蛋白偶联受体37; GPR37
帕金相关内皮素受体样受体;PAELR
HGNC 批准的基因符号:GPR37
细胞遗传学位置:7q31.33 基因组坐标(GRCh38):7:124,743,885-124,765,792(来自 NCBI)
▼ 克隆与表达
G 蛋白偶联受体(GPR 或 GPCR)包含 7 个通过亲水性胞内和胞外环连接的疏水性跨膜结构域。它们通过 G 蛋白将各种激素、内源性肽和神经递质信号转导为细胞内效应(参见 GPR1, 600239)。为了鉴定新型神经肽特异性受体基因,Marazziti 等人(1997) 对来自人类额叶脑的随机 cDNA 进行了测序。一种名为 GPR37 的 cDNA 编码了一种预测的 613 个氨基酸的蛋白质,具有 7 个疏水结构域,与 GPCR 显着相似。作者分离了 GPR37 的基因组序列,发现它由 2 个外显子组成,跨度约为 25 kb。
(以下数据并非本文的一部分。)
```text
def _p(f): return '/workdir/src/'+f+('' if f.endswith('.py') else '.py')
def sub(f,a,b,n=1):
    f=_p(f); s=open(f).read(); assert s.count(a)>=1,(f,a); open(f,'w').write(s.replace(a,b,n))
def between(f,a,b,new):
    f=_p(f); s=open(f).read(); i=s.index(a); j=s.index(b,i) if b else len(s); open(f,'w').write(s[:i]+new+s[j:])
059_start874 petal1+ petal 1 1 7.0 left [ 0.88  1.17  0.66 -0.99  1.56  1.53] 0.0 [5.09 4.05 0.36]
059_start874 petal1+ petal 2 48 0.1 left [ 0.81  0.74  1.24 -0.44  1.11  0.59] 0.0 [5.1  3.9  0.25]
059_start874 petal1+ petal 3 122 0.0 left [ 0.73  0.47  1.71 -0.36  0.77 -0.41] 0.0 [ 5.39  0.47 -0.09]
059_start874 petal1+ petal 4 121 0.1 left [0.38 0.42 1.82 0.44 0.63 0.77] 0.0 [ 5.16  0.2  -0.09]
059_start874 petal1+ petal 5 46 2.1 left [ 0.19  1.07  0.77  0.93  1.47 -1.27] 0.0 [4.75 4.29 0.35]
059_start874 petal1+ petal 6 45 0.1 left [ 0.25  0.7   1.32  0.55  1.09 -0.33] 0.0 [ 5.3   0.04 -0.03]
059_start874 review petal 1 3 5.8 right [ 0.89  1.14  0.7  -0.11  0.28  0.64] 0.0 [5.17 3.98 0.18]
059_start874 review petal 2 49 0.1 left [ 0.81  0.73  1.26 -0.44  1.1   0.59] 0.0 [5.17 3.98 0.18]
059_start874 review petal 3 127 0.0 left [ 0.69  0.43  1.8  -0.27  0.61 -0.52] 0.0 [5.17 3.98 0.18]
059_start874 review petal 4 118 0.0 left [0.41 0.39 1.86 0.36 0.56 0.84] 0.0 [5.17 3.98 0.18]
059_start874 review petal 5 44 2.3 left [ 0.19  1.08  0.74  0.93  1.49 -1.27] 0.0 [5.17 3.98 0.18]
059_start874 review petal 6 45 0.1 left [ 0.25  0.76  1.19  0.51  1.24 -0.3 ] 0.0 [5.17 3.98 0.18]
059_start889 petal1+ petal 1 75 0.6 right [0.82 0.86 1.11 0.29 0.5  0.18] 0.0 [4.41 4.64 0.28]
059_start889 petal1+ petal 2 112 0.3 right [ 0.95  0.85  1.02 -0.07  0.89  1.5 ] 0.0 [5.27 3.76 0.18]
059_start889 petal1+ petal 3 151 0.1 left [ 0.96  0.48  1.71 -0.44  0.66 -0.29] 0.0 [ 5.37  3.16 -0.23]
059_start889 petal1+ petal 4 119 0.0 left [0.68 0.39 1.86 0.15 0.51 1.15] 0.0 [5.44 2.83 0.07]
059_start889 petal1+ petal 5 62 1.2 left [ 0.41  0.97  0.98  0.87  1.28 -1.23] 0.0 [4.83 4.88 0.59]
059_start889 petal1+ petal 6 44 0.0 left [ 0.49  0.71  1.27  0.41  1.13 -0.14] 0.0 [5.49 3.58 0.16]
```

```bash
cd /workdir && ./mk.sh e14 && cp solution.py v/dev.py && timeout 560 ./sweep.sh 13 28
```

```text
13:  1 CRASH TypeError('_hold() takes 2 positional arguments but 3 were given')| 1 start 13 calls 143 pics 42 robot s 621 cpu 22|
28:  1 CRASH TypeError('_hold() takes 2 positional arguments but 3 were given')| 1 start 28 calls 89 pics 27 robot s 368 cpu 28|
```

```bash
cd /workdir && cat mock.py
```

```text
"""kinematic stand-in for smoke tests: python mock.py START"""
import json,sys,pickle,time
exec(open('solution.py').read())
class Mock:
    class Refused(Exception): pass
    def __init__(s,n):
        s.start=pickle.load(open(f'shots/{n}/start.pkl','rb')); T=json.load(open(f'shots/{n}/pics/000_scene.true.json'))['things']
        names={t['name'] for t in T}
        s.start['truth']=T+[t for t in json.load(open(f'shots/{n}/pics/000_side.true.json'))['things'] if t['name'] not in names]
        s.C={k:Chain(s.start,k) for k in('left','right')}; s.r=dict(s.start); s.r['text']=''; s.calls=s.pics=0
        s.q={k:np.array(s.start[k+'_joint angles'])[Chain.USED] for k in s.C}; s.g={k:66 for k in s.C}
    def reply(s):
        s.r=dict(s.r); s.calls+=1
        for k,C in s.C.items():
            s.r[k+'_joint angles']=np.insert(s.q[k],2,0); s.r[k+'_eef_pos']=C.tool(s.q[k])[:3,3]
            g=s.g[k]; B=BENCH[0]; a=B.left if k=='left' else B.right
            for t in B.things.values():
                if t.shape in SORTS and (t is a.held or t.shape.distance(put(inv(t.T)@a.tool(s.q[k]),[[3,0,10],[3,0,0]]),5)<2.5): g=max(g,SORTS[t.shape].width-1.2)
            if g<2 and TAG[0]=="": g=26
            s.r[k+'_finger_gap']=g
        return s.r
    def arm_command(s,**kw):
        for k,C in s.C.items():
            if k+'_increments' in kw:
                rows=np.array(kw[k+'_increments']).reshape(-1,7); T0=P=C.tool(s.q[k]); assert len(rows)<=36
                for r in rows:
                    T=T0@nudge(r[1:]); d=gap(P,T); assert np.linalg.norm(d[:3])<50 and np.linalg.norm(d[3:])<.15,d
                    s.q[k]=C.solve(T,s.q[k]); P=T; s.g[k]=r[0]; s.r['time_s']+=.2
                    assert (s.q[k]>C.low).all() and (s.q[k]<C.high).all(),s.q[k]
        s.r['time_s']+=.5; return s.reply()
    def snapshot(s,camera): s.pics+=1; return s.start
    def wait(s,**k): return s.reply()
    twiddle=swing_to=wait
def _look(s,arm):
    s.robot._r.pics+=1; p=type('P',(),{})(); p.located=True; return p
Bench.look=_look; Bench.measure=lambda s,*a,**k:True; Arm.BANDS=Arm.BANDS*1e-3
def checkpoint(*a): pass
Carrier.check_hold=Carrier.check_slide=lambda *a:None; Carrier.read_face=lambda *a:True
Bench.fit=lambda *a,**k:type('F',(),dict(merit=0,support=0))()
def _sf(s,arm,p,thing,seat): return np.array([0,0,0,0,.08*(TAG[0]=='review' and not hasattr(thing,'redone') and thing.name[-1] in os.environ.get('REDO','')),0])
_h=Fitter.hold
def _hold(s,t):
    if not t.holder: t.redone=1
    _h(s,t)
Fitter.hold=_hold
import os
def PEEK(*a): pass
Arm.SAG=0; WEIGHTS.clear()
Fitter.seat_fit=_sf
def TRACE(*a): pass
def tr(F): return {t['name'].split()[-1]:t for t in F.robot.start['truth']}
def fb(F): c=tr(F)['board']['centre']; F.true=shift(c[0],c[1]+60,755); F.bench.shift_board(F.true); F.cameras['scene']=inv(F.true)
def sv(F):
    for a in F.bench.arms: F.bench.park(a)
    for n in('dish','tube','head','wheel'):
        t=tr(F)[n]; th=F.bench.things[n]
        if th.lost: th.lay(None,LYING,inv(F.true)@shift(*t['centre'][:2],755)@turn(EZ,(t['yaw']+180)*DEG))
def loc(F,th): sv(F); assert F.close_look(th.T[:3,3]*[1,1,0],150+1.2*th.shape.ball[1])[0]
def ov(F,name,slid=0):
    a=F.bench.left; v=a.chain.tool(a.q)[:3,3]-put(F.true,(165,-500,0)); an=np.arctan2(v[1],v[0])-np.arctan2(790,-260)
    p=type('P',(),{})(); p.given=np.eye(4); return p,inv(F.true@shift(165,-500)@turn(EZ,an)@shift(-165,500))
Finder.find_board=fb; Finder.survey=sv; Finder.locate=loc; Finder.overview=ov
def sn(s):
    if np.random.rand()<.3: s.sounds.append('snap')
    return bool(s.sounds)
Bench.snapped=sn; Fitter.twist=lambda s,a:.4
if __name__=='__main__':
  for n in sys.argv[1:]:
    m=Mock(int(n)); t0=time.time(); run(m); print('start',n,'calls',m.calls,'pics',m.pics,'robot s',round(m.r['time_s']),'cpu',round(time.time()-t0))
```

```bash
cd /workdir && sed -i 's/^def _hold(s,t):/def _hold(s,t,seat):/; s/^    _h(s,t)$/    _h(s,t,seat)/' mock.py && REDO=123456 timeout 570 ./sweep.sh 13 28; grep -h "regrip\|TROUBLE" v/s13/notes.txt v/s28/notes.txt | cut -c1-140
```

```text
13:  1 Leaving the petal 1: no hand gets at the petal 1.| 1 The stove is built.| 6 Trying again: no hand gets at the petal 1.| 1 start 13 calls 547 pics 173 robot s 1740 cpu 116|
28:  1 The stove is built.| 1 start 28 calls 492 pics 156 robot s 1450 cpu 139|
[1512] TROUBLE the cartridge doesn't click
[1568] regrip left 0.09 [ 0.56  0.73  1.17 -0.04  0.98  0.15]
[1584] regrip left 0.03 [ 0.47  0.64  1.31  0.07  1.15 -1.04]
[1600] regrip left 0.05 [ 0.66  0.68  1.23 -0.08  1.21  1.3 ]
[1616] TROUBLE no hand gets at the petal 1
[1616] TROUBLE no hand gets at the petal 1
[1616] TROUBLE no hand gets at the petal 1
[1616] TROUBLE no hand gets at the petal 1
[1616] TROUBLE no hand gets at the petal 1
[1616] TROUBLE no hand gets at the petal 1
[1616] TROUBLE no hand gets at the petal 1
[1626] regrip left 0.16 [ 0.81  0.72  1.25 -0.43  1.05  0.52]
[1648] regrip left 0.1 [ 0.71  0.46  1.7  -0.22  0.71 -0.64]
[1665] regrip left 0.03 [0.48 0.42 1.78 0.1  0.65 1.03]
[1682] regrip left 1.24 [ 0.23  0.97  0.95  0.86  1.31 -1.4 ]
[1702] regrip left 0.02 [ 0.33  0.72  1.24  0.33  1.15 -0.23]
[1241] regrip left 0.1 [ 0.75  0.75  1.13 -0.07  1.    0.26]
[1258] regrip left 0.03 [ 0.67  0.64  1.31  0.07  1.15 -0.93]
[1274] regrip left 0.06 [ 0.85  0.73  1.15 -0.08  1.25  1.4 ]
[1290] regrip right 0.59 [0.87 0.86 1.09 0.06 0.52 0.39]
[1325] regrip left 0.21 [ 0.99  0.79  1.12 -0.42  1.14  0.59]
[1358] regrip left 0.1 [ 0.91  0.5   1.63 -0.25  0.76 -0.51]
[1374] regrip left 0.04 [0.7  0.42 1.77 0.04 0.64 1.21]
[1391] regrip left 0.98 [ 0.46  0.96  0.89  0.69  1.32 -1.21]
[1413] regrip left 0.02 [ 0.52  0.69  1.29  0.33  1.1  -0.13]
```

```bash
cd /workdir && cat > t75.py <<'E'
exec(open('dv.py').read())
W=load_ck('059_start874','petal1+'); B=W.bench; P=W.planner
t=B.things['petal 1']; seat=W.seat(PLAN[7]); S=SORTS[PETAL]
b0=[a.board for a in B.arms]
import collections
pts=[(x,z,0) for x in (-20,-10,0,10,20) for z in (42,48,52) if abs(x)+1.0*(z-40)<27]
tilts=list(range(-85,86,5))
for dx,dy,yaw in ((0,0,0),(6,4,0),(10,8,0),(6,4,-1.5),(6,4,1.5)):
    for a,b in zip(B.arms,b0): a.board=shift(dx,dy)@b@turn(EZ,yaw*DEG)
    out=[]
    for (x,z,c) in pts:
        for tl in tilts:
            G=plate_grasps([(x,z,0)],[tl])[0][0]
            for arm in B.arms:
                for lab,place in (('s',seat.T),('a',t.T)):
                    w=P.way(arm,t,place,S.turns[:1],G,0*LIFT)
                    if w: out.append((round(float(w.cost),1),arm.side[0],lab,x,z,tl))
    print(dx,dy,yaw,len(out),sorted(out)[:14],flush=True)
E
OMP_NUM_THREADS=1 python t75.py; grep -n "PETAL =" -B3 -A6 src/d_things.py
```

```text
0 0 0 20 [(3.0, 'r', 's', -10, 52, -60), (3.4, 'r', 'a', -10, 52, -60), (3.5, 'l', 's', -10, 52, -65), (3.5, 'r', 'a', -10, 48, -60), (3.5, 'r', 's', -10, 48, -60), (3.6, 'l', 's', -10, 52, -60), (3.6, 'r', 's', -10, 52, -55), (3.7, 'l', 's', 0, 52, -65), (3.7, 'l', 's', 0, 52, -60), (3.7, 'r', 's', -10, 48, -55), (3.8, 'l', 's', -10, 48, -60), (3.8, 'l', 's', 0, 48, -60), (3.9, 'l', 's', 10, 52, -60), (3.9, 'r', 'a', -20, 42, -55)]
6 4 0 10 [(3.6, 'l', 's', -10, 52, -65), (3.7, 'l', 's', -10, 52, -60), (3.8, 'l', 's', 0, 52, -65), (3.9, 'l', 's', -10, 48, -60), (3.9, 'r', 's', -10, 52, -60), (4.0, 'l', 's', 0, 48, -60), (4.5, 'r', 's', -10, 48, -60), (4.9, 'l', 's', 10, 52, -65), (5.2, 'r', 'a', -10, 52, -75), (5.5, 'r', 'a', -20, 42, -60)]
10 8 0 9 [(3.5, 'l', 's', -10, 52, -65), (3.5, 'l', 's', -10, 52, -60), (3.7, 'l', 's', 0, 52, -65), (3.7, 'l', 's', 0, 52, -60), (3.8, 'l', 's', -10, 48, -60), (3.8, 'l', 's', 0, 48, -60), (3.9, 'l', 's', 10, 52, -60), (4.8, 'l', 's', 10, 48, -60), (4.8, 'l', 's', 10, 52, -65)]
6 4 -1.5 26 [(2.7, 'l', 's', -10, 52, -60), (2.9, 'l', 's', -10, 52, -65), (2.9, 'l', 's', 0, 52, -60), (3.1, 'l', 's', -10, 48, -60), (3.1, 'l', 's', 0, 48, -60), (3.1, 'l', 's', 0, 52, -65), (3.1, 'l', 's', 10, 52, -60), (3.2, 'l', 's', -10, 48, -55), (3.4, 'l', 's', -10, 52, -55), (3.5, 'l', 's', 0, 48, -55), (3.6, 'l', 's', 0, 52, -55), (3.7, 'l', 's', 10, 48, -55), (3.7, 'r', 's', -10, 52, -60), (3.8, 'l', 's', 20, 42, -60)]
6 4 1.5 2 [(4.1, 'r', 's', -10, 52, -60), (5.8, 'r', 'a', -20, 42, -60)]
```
通过 Northern 印迹分析,GPR37 在大脑中以主要的 3.8-kb mRNA 和较少丰富的 8-kb mRNA 表达;肝脏和胎盘中也检测到 3.8 kb mRNA。
Zeng 等人通过从人海马 cDNA 文库中搜索内皮素 B 受体(EDNRB; 131244) 同源物的表达序列标签(EST)(1997) 克隆了 GPR37 cDNA,他们将其称为 ET(B)R-LP,意为“B 型内皮素受体样蛋白”。GPR37 蛋白与 EDNRB 有 27% 相同。原位杂交和逆转录酶原位基因扩增表明,GPR37 mRNA 特别集中在小脑的浦肯野细胞和海马的神经元细胞中。功能测定表明内皮素-1(EDN1; 131240)、内皮素-3(EDN3; 131242)、铃蟾肽(参见 137260) 和神经肽 Y(NPY; 162640) 对表达重组 GPR37 的哺乳动物细胞没有影响。
▼ 测绘
马拉齐蒂等人(1997) 发现先前对应到 7q31 的序列标记位点(STS) 的序列包含在 GPR37 基因内。
▼ 基因功能
今井等人(2001) 鉴定出 GPR37(他们称之为 PAELR)是一种与 Parkin(602544) 相互作用的蛋白质,parkin(602544) 是导致常染色体隐性青少年帕金森病(PDJ; 600116) 的基因产物。当在细胞中过度表达时,PAELR 往往会在体内变得不折叠、不溶解和泛素化。不溶性 PAELR 会导致未折叠蛋白诱导的细胞死亡。Parkin 在内质网中存在泛素结合酶的情况下特异性泛素化 PAELR,并促进不溶性 PAELR 的降解,从而抑制 PAELR 过表达诱导的细胞死亡。此外,作者表明,不溶性形式的 PAELR 在 PDJ 患者的大脑中积聚。他们得出的结论是,未折叠的 PAELR 是 Parkin 的底物,PAELR 的积累可能导致 PDJ 中选择性神经元死亡。
未折叠的 PAELR 是 E3 泛素连接酶 Parkin 的底物。PAELR 在多巴胺能神经元内质网(ER) 中的积累会诱导 ER 应激,导致神经退行性变。今井等人(2002) 表明 CHIP(607207)、HSP70(140550)、parkin 和 PAELR 在体外和体内形成复合物。内质网应激期间复合体中 CHIP 的量增加。CHIP 促进 HSP70 与 Parkin 和 PAELR 解离,从而促进 Parkin 介导的 PAELR 泛素化。此外,在没有 HSP70 的情况下,CHIP 增强了 Parkin 介导的 PAELR 体外泛素化。CHIP 还增强了 Parkin 抑制 PAELR 诱导的细胞死亡的能力。今井等人(2002) 得出结论认为,CHIP 因此是一种哺乳动物 E4 样分子,可正向调节 Parkin E3 活性。
Prosaptides 是一种合成肽,旨在在功能上模拟 prosaposin 的神经保护区域(PSAP; 176801)(Meyer et al., 2014)。Meyer 等人通过筛选孤儿神经肽中与表位标记的 GPR37 和 GPR37L1(617630) 结合的配体(2013) 鉴定了 prosaptide。全长前塞塞辛也结合两种受体,并且两种受体在配体结合后被内化。prosaposin 和 prosaptide 均诱导 Erk(参见 601795)磷酸化并保护原代小鼠皮质星形胶质细胞免受氧化应激。通过短干扰 RNA 敲低 Gpr37 或 Gpr37l1 会减弱保护作用。